Артур был очень серьезен.
— Обещаю, — сказала я, поняв, что это успокоит его.
Проходя по коридору, я увидела мистера Морриса, смотревшего в окно. Услышав мои шаги, он обернулся:
— Как Арт? — спросил он и заметил мои красные глаза. — А, я вижу вы его утешали. Бедняга! Ему это необходимо. Только женщина может помочь мужчине, когда у него сердечное горе.
Сам он так стойко переносил свое горе, что у меня просто защемило сердце. В руках у него была рукопись; прочитав ее, подумала я, он поймет, как много мне известно. И я сказала ему:
— Я бы хотела утешить всех, кто страдает. Позвольте мне быть и вашим другом, и, пожалуйста, приходите ко мне, если я хоть чем-то смогу вам помочь. Позднее вы поймете, почему я так говорю.
Увидев, что я совершенно серьезна, он взял мою руку и поцеловал ее. Это показалось мне жалким утешением для такой мужественной, бескорыстной души, и, импульсивно потянувшись к нему, я поцеловала его. На глаза его навернулись слезы, на мгновение, казалось, у него перехватило дыхание, но он сказал совершенно спокойно:
— Милая девочка, вы никогда не раскаетесь в своей чистосердечной доброте! — И прошел в кабинет к своему другу.
«Милая девочка» — именно так он называл Люси! О, ей он доказал свою преданность!
ГЛАВА XVIII
Дневник доктора Сьюворда
30 сентября. Вернулся домой в пять часов. Годалминг и Моррис успели не только приехать, но и прочитать дневники и письма, собранные и систематизированные Гаркером и его замечательной женой. Гаркер еще не вернулся из своей поездки к возчикам, о которых мне писал доктор Хеннесси. Миссис Гаркер напоила нас чаем, и, скажу откровенно, впервые с тех пор, как я живу здесь, старый дом стал похож на домашний очаг.

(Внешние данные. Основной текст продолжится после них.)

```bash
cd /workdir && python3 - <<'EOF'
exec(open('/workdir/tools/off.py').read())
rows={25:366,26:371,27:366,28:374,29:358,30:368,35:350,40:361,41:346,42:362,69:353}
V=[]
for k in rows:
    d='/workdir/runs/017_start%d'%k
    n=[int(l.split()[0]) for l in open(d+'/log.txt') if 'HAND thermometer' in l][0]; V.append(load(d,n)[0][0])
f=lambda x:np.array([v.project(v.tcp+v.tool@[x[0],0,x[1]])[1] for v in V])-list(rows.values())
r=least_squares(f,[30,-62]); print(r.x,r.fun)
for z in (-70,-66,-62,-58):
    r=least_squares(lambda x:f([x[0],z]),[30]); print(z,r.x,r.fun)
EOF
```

Когда мы закончили пить чай, миссис Гаркер обратилась ко мне:
— Доктор Сьюворд, у меня к вам просьба. Хочу увидеть вашего пациента, мистера Ренфилда. Позвольте мне встретиться с ним. Меня очень интересует то, что вы написали о нем в своем дневнике!
Она была такой трогательной и милой, что я не мог ей отказать, да и никаких оснований для отказа не было. Поэтому я взял ее с собой.
Ренфилда я предупредил, что его хочет видеть одна дама, тот отреагировал лаконично:
— Зачем?
— Она осматривает дом, хотела бы видеть всех его обитателей.
— А, ну хорошо, — буркнул он, — конечно, пусть заходит. Только одну минутку, я немного приберу.
Уборка была своеобразной: он просто проглотил всех мух и пауков из своих коробок, прежде чем я успел его остановить. Бедняга явно опасался вмешательства в свой уклад жизни. Потом, сразу повеселев, сказал:
— Пусть дама войдет, — и уселся на край постели, опустив голову и глядя исподлобья, чтобы все-таки видеть гостью.